WA does not warrant that Software will operate uninterrupted, or that it will be free from minor defects or errors that do not materially affect its performance, or that the applications contained therein are designed to meet all of Customer's requirements. WA DISCLAIMS ALL OTHER WARRANTIES, EXPRESS OR IMPLIED, INCLUDING, WITHOUT LIMITATION, ANY IMPLIED WARRANTIES OF MERCHANTABILITY OR FITNESS FOR A PARTICULAR PURPOSE.
Each party shall maintain in confidence all confidential information of the other party identified by such party as commercially sensitive, proprietary, confidential, or trade secret, whether or not marked “confidential” or other similar legend, and shall not disclose such confidential information to any third party at any time except to those of its personnel or agents as are necessary in connection with such party’s activities as contemplated by this Agreement and who are bound by confidentiality obligations with such party at least as restrictive as those contained herein. In maintaining the confidentiality of the confidential information of the other party, each party shall exercise the same degree of care that it exercises to prevent the unauthorized use, dissemination, or publication of its own confidential information and in no event less than a reasonable degree of care. Both parties shall ensure that each of its personnel and agents holds in confidence and makes no use of the confidential information of the other party for any purposes other than those permitted under this Agreement or otherwise required by law. Neither party shall reverse engineer, disassemble, or decompile any products, prototypes, software, or other tangible objects that embody confidential information of the other party.
NEITHER PARTY SHALL BE LIABLE TO THE OTHER IN ANY AMOUNT FOR SPECIAL, INCIDENTAL, CONSEQUENTIAL, OR INDIRECT DAMAGES, LOSS OF GOODWILL OR BUSINESS PROFITS, WORK STOPPAGE, DATA LOSS, COMPUTER FAILURE OR MALFUNCTION, OR EXEMPLARY OR PUNITIVE DAMAGES RESULTING FROM ANY DEFAULT IN PERFORMANCE OF THIS AGREEMENT. NOT BY WAY OF LIMITATION TO THE FOREGOING, NEITHER PARTY WILL BE LIABLE TO THE OTHER PARTY FOR DIRECT DAMAGES RESULTING FROM ANY DEFAULT IN PERFORMANCE OF THIS AGREEMENT IN AN AMOUNT GREATER THAN THE FEE FOR SERVICES PAYABLEBY CUSTOMER FOR THE 12-MONTH PERIODPRECEDING THE DATE SUCH DAMAGES OCCURRED.
This Agreement including, without limitation, as to arbitration and as to injunctive and provisional relief shall be solely governed by and interpreted in accordance with the laws of the State of New York without regard to principles of conflicts of laws, whether designated by federal or state laws, and in all instances without regard to the United Nations Convention on Contracts for the International Sale of Goods.
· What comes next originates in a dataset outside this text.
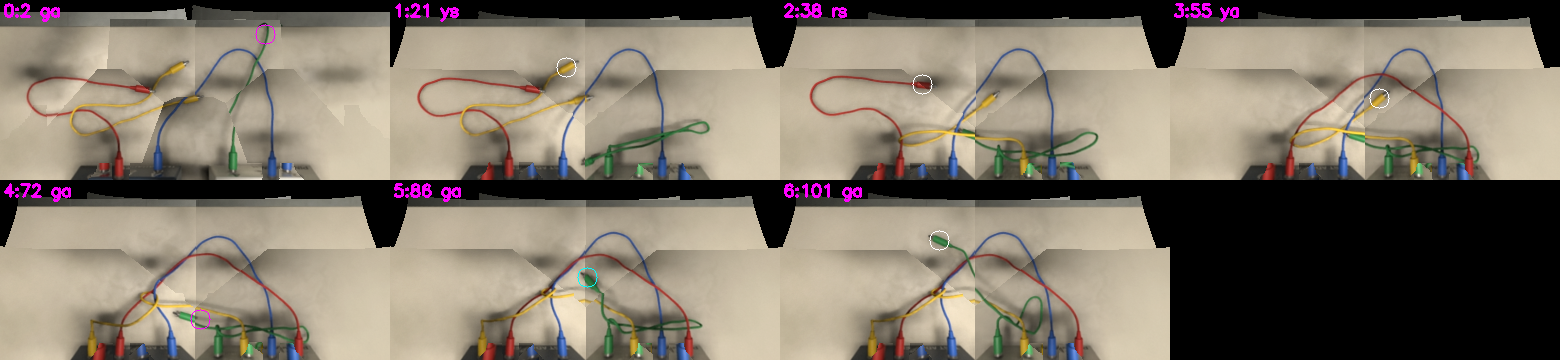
Any controversy or claim arising out of or relating to this Agreement, or the breach thereof, shall be determined by arbitration administered by the American Arbitration Association in accordance with its International Arbitration Rules. The number of arbitrators shall be three, the place of arbitration shall be New York, New York, and the language(s) of the arbitration shall be English.
Any delay or nonperformance of any provision of this Agreement (other than payment of fees for Services due hereunder) caused by conditions beyond the reasonable control of the performing party shall not constitute a breach of this Agreement, and the time for performance of such provision, if any, shall be deemed to be extended for a period equal to the duration of the conditions preventing performance. The provision of Services hereunder is limited to Customer; This Agreement may be modified only in a writing signed by both parties. This Agreement shall prevail over any additional, conflicting, or inconsistent terms and conditions that may appear on any purchase order or other document furnished by Customer to WA.
Customer acknowledges that the terms and conditions of this Agreement were explained by WA and Customer understands and agrees that if this Agreement is not purchased, any services or replacement parts required after expiration of the standard warranty for devices purchased by Customer will be furnished to Customer at WA's standard pricing.